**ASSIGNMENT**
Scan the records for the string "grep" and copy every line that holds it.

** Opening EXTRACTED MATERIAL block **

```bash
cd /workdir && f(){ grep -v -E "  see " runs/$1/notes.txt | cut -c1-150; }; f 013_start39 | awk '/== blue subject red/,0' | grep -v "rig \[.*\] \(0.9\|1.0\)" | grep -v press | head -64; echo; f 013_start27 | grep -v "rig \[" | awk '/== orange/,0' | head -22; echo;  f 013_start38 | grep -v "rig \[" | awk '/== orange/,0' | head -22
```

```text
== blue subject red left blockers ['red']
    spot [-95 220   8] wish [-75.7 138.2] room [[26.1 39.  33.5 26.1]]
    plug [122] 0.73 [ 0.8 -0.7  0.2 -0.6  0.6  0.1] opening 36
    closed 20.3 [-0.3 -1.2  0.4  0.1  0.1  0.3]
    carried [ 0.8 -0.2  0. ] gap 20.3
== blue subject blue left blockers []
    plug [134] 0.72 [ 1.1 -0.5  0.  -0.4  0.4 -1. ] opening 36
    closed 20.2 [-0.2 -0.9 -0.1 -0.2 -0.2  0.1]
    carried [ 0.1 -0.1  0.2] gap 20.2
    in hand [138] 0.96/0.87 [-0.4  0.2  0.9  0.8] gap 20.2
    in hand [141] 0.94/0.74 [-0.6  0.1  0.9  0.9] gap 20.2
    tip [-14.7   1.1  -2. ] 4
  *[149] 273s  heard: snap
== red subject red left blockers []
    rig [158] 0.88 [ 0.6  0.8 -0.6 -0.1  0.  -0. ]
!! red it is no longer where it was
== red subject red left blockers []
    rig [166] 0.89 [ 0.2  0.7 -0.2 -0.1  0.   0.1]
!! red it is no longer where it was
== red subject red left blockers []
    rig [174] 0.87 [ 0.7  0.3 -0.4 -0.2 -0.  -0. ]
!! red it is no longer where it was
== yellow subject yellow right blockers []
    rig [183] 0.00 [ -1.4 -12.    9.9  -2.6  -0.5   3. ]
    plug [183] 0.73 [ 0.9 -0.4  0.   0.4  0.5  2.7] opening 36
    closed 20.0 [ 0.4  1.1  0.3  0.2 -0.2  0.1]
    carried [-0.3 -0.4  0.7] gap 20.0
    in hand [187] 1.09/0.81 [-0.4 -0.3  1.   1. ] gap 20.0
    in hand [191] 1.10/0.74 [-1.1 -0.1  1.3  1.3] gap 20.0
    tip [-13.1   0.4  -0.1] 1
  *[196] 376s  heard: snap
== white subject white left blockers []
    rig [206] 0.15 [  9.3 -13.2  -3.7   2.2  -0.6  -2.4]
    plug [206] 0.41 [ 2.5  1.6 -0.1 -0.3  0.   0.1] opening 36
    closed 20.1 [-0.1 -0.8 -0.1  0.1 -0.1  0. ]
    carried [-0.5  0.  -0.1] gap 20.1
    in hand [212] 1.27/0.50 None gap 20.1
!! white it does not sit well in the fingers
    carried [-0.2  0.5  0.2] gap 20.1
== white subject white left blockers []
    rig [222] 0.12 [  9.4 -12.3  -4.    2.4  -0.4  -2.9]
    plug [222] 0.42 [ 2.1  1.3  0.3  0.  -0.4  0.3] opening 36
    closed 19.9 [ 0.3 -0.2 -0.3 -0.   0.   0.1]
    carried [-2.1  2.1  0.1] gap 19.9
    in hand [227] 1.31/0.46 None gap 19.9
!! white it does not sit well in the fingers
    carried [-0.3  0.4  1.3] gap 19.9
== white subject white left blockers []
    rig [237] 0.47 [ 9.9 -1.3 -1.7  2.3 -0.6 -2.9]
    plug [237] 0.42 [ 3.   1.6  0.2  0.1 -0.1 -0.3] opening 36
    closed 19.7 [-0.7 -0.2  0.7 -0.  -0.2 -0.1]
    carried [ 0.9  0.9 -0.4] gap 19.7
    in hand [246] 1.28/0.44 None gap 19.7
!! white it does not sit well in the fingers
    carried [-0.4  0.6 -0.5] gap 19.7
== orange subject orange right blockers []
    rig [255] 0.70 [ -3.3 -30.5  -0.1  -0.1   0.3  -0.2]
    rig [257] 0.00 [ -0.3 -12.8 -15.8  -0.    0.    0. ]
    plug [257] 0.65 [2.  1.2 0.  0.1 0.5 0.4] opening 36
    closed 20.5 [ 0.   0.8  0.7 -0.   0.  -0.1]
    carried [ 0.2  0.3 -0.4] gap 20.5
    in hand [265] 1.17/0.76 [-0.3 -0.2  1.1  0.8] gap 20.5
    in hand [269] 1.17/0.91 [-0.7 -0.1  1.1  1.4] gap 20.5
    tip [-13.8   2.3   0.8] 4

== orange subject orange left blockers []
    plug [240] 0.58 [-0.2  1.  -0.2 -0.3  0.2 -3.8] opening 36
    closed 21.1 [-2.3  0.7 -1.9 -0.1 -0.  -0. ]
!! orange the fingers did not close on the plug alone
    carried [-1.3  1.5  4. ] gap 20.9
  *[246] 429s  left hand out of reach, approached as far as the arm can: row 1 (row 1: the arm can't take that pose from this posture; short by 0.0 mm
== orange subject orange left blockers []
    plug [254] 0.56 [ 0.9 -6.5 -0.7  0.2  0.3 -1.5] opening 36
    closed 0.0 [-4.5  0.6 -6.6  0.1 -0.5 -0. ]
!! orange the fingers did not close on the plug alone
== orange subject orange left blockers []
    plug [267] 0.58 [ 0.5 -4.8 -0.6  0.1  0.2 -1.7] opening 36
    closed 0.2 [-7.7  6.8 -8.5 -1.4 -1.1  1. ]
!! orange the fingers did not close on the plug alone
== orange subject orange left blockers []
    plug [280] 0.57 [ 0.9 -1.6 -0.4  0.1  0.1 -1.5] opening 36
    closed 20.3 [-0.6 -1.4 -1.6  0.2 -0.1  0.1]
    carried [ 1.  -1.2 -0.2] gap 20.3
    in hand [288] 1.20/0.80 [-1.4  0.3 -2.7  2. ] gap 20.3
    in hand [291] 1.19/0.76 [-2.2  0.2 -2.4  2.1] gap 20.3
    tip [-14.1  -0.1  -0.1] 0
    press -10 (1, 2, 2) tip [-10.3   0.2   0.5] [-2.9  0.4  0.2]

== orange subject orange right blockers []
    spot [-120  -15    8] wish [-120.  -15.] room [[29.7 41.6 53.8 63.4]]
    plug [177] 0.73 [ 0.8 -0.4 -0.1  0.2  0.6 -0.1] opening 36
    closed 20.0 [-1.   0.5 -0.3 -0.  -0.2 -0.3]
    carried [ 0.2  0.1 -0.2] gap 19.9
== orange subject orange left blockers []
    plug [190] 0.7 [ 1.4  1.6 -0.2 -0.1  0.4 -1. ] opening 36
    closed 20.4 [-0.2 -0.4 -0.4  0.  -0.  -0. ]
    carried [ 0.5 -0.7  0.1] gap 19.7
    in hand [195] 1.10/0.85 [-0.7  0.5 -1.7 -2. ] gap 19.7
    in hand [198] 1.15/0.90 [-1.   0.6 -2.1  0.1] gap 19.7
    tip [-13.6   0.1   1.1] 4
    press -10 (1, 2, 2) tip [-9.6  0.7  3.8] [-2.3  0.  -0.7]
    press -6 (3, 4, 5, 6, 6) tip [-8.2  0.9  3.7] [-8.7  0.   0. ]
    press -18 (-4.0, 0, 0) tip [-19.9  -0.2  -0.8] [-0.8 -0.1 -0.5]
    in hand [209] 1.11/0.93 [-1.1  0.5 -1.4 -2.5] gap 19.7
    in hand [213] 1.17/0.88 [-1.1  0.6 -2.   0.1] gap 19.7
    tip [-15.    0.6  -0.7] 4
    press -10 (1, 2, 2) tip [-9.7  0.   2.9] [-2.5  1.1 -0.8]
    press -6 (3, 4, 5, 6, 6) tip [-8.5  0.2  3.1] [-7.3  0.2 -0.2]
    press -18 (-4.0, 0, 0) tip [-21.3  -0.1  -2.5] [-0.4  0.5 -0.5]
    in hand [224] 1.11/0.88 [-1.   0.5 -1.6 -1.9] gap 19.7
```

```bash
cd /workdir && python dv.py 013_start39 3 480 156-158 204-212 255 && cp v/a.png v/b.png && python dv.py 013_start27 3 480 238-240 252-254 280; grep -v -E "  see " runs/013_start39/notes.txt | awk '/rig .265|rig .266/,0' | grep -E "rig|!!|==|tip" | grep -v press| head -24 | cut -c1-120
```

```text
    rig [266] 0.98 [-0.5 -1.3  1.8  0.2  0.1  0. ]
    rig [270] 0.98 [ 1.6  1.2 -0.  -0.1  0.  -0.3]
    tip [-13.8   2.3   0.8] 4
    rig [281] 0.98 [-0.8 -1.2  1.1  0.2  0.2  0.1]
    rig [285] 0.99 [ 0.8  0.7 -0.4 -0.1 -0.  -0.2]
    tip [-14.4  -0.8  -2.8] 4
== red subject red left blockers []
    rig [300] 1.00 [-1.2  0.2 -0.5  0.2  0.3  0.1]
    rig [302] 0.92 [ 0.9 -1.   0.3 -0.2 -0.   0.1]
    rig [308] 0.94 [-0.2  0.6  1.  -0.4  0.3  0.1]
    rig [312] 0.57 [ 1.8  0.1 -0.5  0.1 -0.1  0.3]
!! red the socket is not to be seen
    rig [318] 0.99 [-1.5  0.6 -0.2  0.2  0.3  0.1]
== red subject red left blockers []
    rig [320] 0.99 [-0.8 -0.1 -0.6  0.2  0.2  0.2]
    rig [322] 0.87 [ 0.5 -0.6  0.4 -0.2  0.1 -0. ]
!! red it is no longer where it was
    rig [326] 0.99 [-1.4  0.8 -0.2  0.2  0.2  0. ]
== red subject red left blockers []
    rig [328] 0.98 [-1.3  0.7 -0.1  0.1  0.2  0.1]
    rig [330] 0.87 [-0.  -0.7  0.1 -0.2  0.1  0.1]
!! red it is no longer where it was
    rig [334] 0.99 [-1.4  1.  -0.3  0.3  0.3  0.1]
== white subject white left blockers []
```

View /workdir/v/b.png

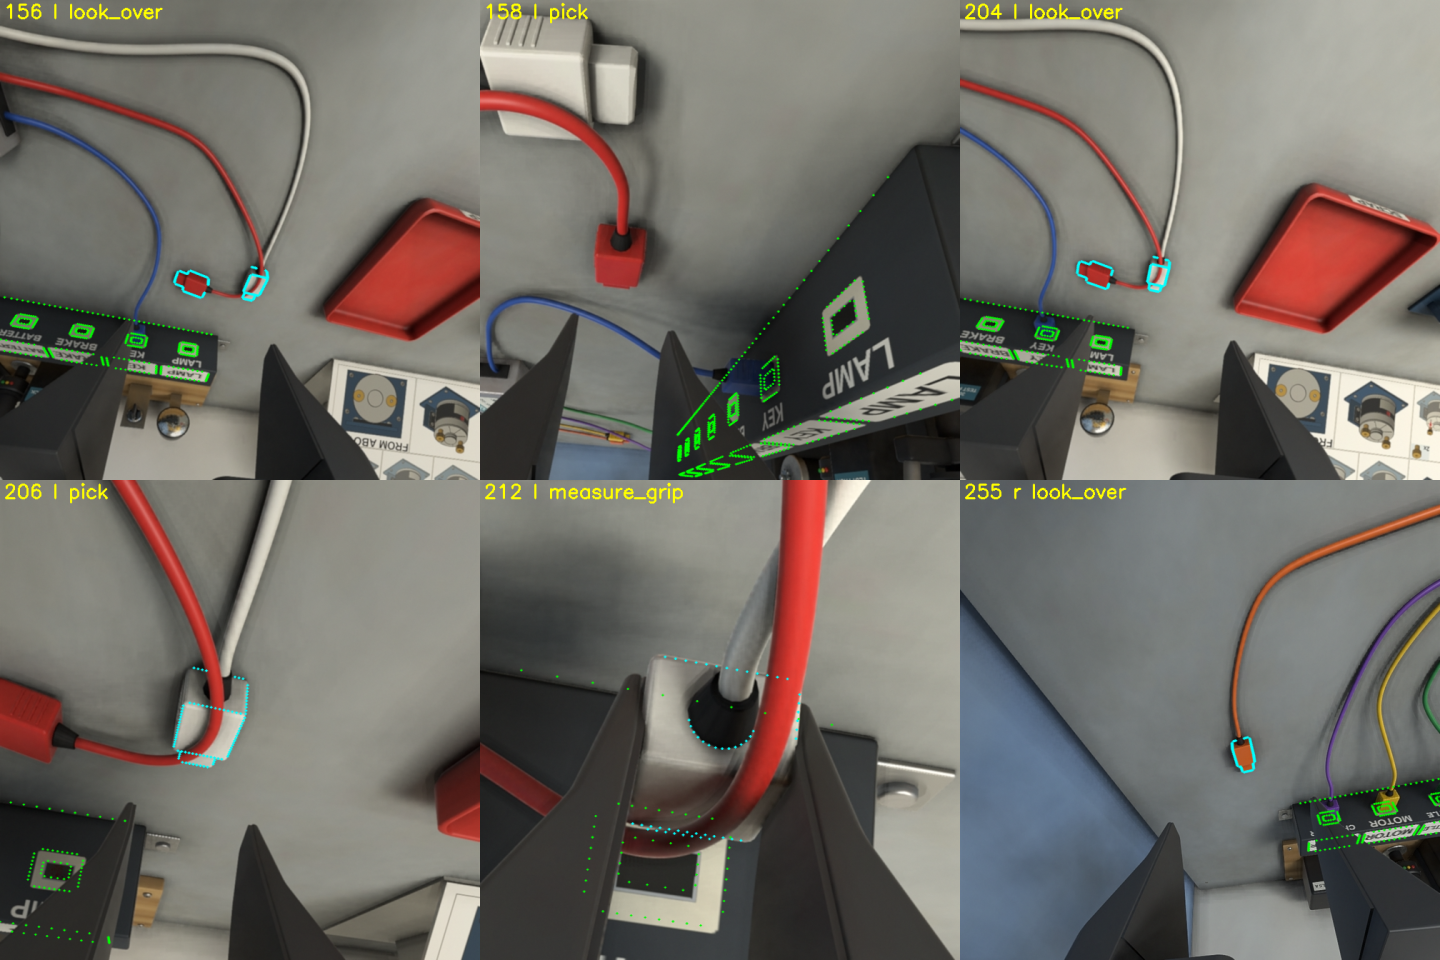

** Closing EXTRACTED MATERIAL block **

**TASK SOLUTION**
cd /workdir && f(){ grep -v -E "  see " runs/$1/notes.txt | cut -c1-150; }; f 013_start39 | awk '/== blue subject red/,0' | grep -v "rig \[.*\] \(0.9\|1.0\)" | grep -v press | head -64; echo; f 013_start27 | grep -v "rig \[" | awk '/== orange/,0' | head -22; echo;  f 013_start38 | grep -v "rig \[" | awk '/== orange/,0' | head -22
cd /workdir && python dv.py 013_start39 3 480 156-158 204-212 255 && cp v/a.png v/b.png && python dv.py 013_start27 3 480 238-240 252-254 280; grep -v -E "  see " runs/013_start39/notes.txt | awk '/rig .265|rig .266/,0' | grep -E "rig|!!|==|tip" | grep -v press| head -24 | cut -c1-120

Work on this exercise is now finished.